Dieter Rams is not comfortable with fame. He might be a superstar designer, but if the raised German tones I heard when this was suggested are an indication of his feelings towards this title, he would not want to be remembered in that way. Sitting in a bar on the top floor of a hotel in Osaka three years ago, at the opening of his seminal exhibition 'Less and More', Rams was deep in conversation about this very subject proclaiming that he was not a star designer, or at the very least, did not wish to be.
Rams is not 'in it' for the fame or money, nor does he want the world to buy his latest designs but simply to use the products that he and the design team at Braun, during his tenure, worked so tirelessly to create. Although their work may have landed onto the pages of design books and magazines and even sit alongside images of iPhone calculators to suggest an influence on the designers of today, the intention was to change the way we view 'design' as a subject.
Many long, smoke-filled nights were spent with Artur and Erwin Braun in post-War Germany working to reinvent an electronics company that had not made the impact that the brothers Braun wanted to achieve. They wanted to bring the chaotic order of jazz to the world of design, that is, to challenge what we 'need' and focus entirely on how to make this work effortlessly. His work is often referred to as 'no design' which can be taken as a compliment for someone who sees the term 'design' as having fallen into disrepute opting for the qualified title of architect in recent times. He refers to his 606 Universal Shelving System for Vitsœ as behaving like a 'good English butler'; always available, but never intrusive. Applying the term of 'no design' in this context is a testament to his work of unobtrusive design.
Dieter Rams may have just celebrated his 79th birthday but he is still as passionate as ever about design and architecture as he was when starting out at German manufacturer Braun back in 1955 at the age of 23. Sitting in his house, designed by himself, on the outskirts of Frankfurt, he reflects on his career and with no children of his own, he hopes to help other, young designers take his principles of design and create products that enhance our lives and add to the ever-changing story of good, simple, honest design.
Dieter Rams’ ten principles to “good design”
Good design is innovative Good design makes a product useful Good design is aesthetic Good design helps us to understand a product Good design is unobtrusive Good design is honest Good design is long-lasting Good design is consequent to the last detail Good design is concerned with the environment Good design is as little design as possible
Referencing AEG designer Peter Behrens as the 'grandfather of design', Rams knows exactly where his influences come from. He understands that to design timeless products needs a restraint that does not exist in most of us. We want to add, and add, until we no longer see anything anymore. It is much more difficult to take away from the design than to add to it; Mark Twain famously wrote "If I had more time I would write a shorter letter" and I am in danger myself of over-thinking this modernist designer's theories, but these lessons are indeed what Dieter Rams has spent the past 79 years striving to achieve and to pass on to would-be designers.

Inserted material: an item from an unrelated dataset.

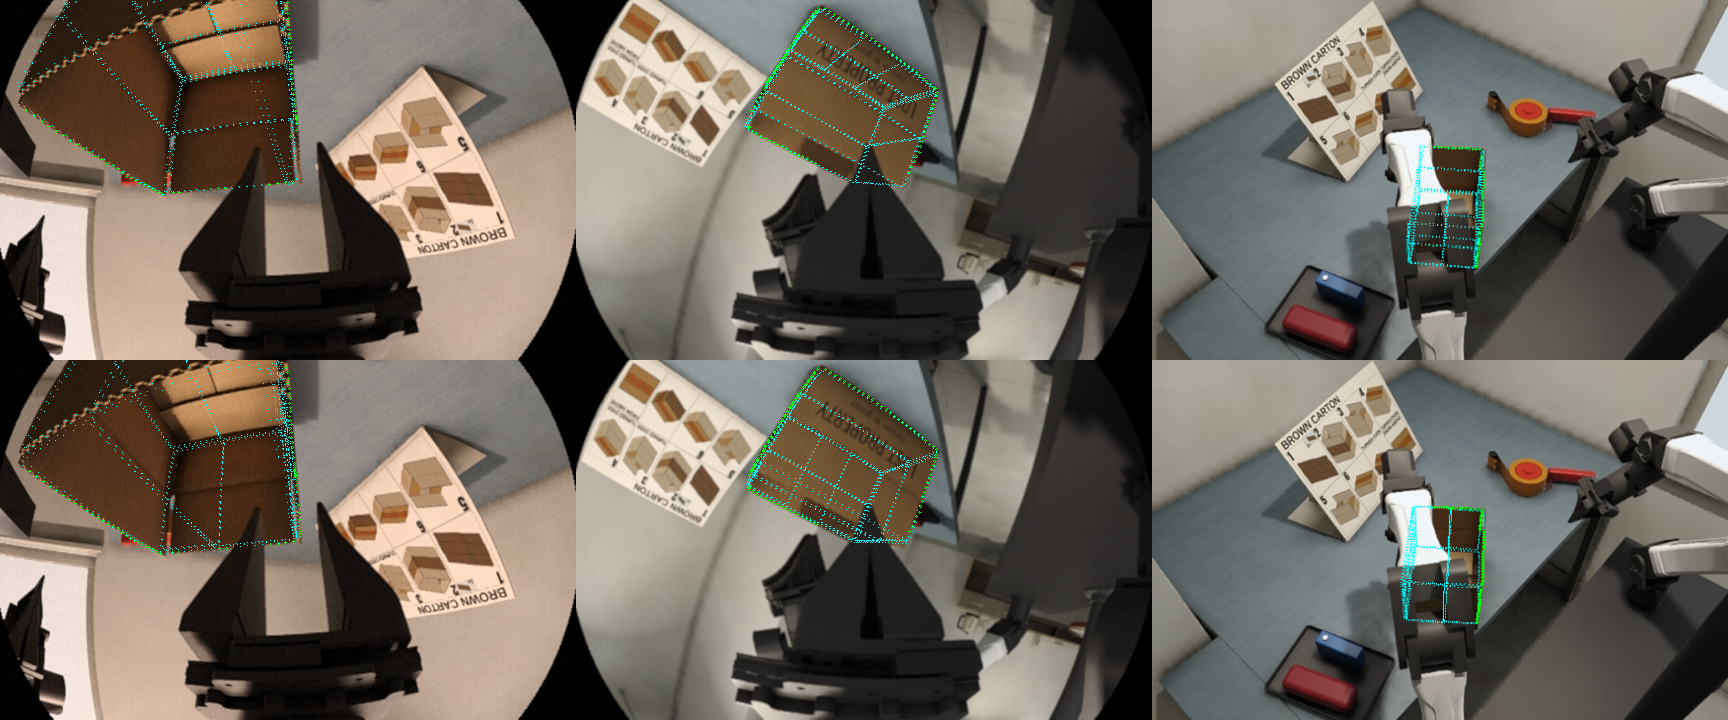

Having designed his own home, from the bespoke white tiles with dark grey grouting, made for the Vitsœ showroom in Frankfurt which perfectly match the dimensions of his 50-year-old shelving system to fixtures for his tools in the downstairs workshop‚ a room that saw many secret product developments when it was even too secretive to be worked on at the Braun factory, Rams is a perfectionist to a degree that most of us would not even comprehend. Only a few items have made it in to his home that have not been under the microscopic view of his eye before heading to mass-production.
Rams sits quietly every morning in his garden resting on the, less-successful of his designs, 740 stacking system (which can be a table or seating for the outside) he prunes his Bonsai trees to equally Germanic perfection that he gives to everything he does in his life, these trees are another sign of a designer who never stops considering challenges. He has been influenced heavily by Japan throughout his life, and this shows across his modernist home that he shares with his photographer-wife Ingeborg Kracht-Rams.
The majority of the furniture was made by Vitsœ in Frankfurt during the 1960s and much of it is still being added to as their needs change throughout their lives. This thinking has been carried through to everything in the house where their photography studio is now an archive for their joint catalogue of work. The sculpture in the hallway was presented to Rams during the 1970s by a student who had taken his furniture collection for Vitsœ and created an object combining its parts. This has in turn graced the walls of his home since that day reflecting how his work has even influenced artists, more famously the British artist Richard Hamilton who replaced the head of his electric toothbrush with dentures.
Having been in the limelight for the biggest part of his career, Rams cannot retire from his fame despite the fact that he hasn't been at the helm of Braun design for more than 15 years now. Therefore, in order to celebrate his incredible life and the body of his work, the publisher Phaidon released a monograph entitled 'As little design as possible', written by design writer Sophie Lovell who spent a vast amount of time getting to know Dieter Rams before setting out to document his life and career. With photography unearthed from the Dieter Rams archive and acquired from the recent exhibitions, this book marks a full stop at the end of the sentence, even if Rams continues to travel the world influencing designers year-after-year.